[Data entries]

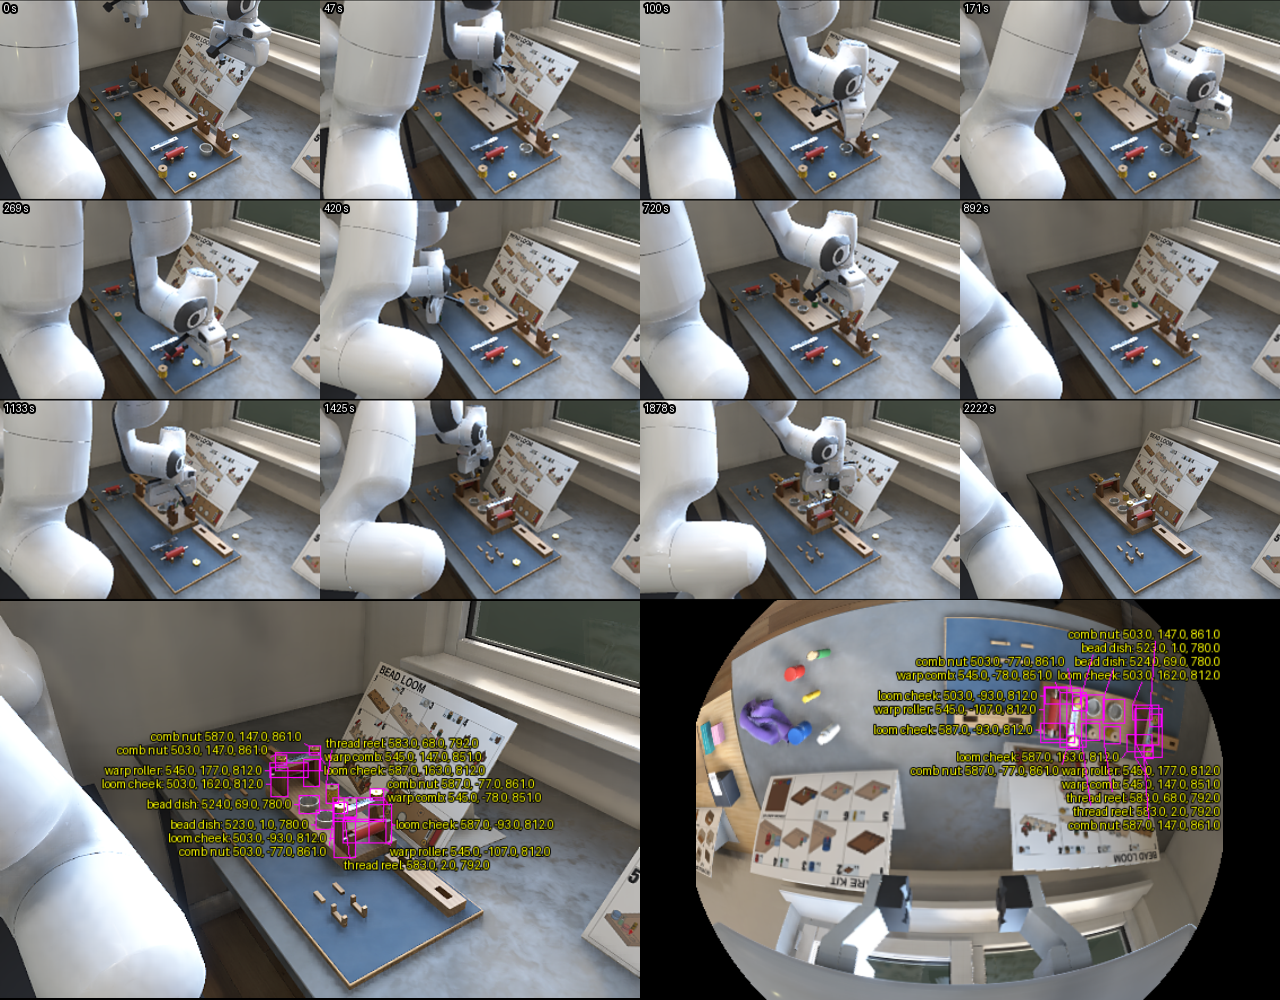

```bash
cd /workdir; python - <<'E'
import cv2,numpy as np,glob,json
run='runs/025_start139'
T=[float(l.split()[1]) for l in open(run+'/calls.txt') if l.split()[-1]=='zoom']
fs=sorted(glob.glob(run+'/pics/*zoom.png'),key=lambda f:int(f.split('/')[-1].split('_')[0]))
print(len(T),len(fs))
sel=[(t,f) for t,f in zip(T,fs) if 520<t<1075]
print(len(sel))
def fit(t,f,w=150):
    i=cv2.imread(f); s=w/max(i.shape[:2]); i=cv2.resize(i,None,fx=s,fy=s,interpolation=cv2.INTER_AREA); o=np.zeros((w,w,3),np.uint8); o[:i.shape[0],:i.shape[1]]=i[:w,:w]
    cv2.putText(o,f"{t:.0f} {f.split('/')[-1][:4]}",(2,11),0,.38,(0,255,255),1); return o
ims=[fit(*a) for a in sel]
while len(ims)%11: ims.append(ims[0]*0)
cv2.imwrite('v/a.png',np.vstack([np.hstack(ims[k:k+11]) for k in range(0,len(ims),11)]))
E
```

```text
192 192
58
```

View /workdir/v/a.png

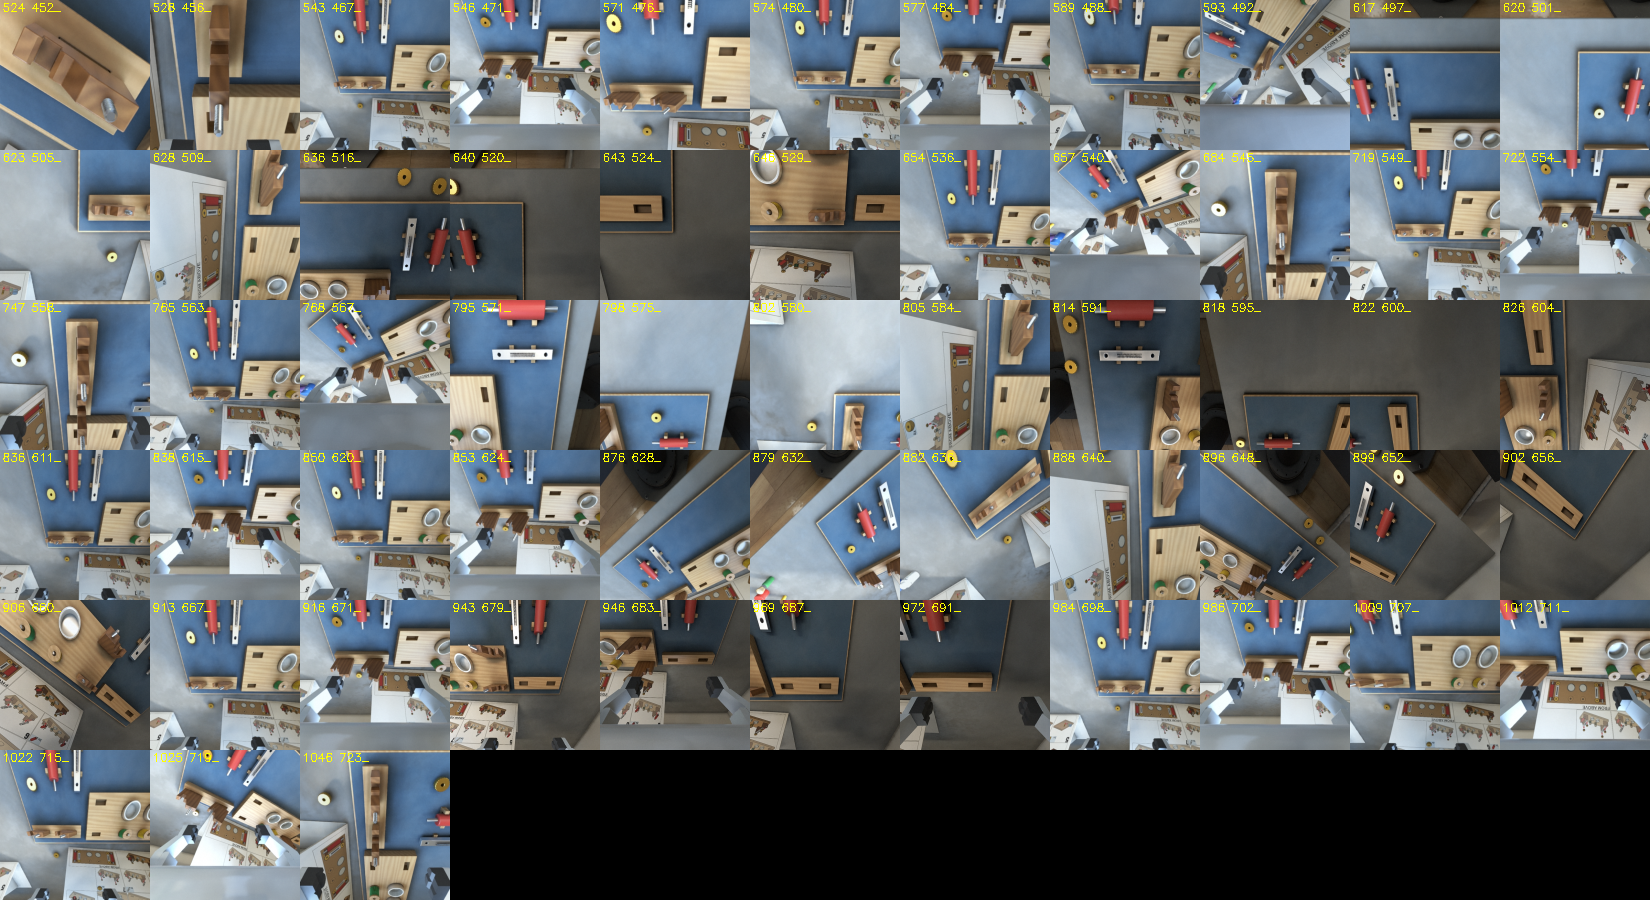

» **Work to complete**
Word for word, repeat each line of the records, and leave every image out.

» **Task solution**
```bash
cd /workdir; python - <<'E'
import cv2,numpy as np,glob,json
run='runs/025_start139'
T=[float(l.split()[1]) for l in open(run+'/calls.txt') if l.split()[-1]=='zoom']
fs=sorted(glob.glob(run+'/pics/*zoom.png'),key=lambda f:int(f.split('/')[-1].split('_')[0]))
print(len(T),len(fs))
sel=[(t,f) for t,f in zip(T,fs) if 520<t<1075]
print(len(sel))
def fit(t,f,w=150):
    i=cv2.imread(f); s=w/max(i.shape[:2]); i=cv2.resize(i,None,fx=s,fy=s,interpolation=cv2.INTER_AREA); o=np.zeros((w,w,3),np.uint8); o[:i.shape[0],:i.shape[1]]=i[:w,:w]
    cv2.putText(o,f"{t:.0f} {f.split('/')[-1][:4]}",(2,11),0,.38,(0,255,255),1); return o
ims=[fit(*a) for a in sel]
while len(ims)%11: ims.append(ims[0]*0)
cv2.imwrite('v/a.png',np.vstack([np.hstack(ims[k:k+11]) for k in range(0,len(ims),11)]))
E
```

```text
192 192
58
```

View /workdir/v/a.png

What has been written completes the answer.